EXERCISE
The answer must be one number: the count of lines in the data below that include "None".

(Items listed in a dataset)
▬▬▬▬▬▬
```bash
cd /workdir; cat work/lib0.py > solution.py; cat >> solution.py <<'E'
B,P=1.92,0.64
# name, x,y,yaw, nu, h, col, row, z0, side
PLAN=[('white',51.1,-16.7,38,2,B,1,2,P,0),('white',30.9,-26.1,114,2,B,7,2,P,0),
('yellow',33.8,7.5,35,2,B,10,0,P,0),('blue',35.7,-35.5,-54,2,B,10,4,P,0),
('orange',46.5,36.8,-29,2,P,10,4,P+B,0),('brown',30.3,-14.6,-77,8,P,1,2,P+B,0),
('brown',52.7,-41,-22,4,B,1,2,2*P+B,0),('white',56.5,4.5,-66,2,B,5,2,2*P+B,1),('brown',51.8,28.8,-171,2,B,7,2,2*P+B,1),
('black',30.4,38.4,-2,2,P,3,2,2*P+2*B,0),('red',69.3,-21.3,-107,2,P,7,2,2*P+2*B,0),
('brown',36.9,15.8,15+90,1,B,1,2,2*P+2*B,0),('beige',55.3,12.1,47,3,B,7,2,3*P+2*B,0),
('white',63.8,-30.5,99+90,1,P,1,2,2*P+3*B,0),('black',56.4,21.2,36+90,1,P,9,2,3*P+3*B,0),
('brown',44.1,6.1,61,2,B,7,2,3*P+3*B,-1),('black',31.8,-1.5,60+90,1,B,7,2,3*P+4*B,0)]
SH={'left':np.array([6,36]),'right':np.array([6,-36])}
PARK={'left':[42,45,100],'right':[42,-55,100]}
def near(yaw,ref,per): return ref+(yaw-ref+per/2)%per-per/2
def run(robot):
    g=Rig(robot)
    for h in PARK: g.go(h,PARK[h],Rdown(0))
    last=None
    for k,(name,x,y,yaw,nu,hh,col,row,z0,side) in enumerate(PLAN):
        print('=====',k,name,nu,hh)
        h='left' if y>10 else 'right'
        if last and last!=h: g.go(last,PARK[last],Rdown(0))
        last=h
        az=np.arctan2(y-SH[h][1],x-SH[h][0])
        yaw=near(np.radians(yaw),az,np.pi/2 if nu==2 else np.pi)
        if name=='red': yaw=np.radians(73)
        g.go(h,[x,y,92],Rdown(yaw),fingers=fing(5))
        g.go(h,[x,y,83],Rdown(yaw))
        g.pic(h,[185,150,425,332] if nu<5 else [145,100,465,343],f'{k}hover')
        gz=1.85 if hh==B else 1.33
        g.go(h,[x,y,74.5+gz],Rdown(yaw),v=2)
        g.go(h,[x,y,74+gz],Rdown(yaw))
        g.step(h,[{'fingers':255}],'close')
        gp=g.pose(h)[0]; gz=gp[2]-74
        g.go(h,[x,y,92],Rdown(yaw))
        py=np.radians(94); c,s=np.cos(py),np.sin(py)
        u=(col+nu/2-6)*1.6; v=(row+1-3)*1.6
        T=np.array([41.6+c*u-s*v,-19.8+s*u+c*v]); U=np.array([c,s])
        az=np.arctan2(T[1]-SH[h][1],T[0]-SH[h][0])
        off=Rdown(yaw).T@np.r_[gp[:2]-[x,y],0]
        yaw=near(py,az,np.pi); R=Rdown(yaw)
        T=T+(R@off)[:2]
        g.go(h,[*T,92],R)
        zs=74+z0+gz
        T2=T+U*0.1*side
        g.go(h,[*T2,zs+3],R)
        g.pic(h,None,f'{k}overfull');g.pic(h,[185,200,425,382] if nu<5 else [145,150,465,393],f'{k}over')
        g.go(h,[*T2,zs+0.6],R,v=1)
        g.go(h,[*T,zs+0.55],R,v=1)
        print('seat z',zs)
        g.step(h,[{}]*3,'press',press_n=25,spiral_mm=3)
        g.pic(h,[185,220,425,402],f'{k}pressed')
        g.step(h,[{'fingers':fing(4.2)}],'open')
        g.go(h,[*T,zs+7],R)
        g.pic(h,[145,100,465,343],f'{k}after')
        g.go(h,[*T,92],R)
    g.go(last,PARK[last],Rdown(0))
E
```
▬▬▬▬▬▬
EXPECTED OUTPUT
2